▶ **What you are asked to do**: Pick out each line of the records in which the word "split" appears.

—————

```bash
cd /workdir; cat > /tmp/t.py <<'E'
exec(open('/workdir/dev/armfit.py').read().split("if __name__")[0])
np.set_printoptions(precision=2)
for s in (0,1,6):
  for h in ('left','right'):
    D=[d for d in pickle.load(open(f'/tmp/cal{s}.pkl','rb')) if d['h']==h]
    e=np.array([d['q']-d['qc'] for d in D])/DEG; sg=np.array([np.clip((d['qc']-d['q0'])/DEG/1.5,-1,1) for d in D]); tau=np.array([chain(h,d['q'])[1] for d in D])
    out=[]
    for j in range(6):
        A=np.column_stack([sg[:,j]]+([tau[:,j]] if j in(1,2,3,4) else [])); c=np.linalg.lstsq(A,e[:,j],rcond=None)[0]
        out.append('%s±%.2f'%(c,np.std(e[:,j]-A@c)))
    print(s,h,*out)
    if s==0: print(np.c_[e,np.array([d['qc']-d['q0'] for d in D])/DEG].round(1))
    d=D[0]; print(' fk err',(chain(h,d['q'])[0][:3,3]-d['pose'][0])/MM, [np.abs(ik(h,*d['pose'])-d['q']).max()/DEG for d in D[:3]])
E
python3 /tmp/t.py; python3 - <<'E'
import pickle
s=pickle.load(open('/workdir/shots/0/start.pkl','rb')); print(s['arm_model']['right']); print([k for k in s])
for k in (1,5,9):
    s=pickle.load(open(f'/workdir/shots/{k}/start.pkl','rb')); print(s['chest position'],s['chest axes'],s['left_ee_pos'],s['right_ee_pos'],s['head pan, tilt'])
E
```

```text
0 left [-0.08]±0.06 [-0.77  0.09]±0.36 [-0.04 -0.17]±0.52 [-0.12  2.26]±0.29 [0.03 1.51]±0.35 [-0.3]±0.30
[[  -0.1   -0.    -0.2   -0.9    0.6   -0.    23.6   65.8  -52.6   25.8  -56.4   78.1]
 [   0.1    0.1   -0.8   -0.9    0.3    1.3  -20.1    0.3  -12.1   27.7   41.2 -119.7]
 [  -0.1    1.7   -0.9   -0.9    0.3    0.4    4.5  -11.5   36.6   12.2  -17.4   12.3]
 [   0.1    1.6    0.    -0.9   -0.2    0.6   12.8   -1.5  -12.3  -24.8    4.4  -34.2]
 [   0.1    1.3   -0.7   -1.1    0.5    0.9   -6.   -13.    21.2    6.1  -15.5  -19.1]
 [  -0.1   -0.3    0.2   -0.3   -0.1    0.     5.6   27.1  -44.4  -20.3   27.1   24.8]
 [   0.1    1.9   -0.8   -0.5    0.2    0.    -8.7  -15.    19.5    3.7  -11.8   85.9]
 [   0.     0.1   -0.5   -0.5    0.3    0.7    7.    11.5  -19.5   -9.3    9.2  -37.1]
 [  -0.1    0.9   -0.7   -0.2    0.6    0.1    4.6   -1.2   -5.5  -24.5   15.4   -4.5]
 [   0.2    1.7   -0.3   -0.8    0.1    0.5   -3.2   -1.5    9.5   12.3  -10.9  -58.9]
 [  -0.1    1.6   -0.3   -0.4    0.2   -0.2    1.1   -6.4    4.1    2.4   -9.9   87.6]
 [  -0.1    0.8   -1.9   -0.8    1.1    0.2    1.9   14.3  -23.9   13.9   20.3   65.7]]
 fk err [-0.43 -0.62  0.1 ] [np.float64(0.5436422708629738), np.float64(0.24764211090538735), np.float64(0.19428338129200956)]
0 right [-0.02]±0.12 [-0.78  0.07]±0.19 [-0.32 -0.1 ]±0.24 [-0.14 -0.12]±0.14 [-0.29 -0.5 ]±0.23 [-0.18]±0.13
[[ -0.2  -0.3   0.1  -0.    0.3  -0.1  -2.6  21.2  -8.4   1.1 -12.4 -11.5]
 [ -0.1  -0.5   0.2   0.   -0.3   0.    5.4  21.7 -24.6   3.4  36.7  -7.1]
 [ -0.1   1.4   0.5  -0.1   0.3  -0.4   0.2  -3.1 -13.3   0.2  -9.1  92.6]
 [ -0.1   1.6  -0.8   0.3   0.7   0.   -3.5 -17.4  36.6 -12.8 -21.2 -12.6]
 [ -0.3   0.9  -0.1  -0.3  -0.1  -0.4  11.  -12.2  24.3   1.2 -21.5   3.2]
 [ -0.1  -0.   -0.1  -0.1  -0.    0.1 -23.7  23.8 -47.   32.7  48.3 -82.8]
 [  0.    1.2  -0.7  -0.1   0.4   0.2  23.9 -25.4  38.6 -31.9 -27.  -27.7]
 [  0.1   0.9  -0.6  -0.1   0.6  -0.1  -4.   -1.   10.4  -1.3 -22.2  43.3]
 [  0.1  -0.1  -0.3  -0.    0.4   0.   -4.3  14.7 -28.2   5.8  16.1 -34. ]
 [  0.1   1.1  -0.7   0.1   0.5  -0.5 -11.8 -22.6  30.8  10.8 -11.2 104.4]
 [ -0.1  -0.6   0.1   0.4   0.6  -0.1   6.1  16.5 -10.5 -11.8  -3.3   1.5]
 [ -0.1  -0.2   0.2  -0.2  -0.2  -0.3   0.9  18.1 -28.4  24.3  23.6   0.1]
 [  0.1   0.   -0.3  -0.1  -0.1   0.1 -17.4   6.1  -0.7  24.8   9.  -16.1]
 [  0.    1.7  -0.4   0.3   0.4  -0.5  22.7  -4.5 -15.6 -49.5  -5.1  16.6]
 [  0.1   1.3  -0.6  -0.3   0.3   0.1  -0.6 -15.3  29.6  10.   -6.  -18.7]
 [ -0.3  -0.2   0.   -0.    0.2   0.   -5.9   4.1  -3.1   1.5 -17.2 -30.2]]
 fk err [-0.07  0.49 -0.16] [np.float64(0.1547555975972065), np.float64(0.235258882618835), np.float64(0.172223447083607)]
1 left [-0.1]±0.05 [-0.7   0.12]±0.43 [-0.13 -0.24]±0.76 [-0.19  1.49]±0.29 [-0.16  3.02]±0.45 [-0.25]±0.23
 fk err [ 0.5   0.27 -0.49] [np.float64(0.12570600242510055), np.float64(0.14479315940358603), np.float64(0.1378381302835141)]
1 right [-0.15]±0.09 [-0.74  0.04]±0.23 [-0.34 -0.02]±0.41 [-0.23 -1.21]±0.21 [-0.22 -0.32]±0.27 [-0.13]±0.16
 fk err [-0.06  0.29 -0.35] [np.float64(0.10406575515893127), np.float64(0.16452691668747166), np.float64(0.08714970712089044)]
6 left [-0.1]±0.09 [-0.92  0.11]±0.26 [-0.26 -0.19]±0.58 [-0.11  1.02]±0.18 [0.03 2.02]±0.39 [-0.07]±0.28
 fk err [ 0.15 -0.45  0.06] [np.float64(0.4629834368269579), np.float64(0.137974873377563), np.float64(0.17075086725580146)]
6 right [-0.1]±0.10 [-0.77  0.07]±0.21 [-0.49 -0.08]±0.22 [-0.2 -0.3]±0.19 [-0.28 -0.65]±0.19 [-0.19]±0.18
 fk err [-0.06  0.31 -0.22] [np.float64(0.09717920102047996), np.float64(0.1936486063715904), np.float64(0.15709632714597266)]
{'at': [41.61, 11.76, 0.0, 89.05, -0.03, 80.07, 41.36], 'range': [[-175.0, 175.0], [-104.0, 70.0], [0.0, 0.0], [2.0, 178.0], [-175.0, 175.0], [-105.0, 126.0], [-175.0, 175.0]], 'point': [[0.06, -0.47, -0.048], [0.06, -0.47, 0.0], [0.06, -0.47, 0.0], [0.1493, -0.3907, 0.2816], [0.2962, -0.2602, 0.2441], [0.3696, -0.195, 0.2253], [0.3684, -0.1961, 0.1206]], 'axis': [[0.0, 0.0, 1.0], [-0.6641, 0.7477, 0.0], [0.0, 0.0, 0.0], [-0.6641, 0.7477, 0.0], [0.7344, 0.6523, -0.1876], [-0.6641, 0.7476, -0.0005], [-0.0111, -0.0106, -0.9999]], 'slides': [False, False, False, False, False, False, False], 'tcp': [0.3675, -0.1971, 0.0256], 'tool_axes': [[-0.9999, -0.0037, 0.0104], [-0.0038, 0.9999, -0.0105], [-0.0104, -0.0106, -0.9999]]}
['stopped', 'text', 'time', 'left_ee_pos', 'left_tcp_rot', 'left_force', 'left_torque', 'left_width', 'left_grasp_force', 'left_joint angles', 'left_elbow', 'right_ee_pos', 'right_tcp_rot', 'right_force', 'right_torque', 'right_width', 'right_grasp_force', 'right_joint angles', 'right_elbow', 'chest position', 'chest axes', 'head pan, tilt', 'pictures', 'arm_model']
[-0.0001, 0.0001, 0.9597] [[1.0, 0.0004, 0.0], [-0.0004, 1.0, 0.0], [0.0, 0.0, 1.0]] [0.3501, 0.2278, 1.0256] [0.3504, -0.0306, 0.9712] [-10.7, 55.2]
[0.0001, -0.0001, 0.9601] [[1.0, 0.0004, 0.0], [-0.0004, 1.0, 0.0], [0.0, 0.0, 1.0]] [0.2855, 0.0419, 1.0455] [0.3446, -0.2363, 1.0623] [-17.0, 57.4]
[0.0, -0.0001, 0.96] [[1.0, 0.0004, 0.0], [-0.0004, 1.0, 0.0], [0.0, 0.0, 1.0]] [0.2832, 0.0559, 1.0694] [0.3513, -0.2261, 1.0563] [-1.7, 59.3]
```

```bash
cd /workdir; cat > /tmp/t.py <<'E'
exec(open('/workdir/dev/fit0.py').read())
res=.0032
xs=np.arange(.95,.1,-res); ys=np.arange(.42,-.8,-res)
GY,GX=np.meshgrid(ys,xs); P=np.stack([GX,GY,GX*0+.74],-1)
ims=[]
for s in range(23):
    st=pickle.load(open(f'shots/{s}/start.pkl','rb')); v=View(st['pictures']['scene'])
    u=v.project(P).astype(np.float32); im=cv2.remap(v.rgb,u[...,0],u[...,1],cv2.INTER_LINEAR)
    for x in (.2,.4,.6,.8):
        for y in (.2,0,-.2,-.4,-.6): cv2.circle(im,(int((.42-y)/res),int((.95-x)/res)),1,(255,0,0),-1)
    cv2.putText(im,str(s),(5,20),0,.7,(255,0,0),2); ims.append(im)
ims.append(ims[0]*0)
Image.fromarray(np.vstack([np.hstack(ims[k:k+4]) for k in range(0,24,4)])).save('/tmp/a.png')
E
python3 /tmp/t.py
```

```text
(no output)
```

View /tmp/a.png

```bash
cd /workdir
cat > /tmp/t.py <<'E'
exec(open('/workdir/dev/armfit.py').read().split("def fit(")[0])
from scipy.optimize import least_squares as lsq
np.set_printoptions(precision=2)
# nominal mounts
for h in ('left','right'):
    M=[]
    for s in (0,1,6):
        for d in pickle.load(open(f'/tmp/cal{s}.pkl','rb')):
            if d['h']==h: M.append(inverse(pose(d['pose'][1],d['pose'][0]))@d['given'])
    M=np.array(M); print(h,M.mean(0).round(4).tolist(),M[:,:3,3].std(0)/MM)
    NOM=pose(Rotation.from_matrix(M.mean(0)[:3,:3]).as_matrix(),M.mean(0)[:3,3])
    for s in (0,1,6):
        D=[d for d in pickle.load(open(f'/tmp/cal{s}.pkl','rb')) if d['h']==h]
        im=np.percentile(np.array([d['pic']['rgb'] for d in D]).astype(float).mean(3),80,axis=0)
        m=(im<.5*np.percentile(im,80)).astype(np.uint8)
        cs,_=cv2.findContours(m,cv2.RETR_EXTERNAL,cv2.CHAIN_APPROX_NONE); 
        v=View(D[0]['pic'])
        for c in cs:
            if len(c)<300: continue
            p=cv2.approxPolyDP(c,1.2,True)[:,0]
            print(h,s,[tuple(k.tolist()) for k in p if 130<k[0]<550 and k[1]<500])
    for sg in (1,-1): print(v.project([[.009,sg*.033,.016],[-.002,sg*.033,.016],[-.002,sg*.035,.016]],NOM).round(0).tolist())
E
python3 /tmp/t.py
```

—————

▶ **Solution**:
exec(open('/workdir/dev/armfit.py').read().split("if __name__")[0])
exec(open('/workdir/dev/armfit.py').read().split("def fit(")[0])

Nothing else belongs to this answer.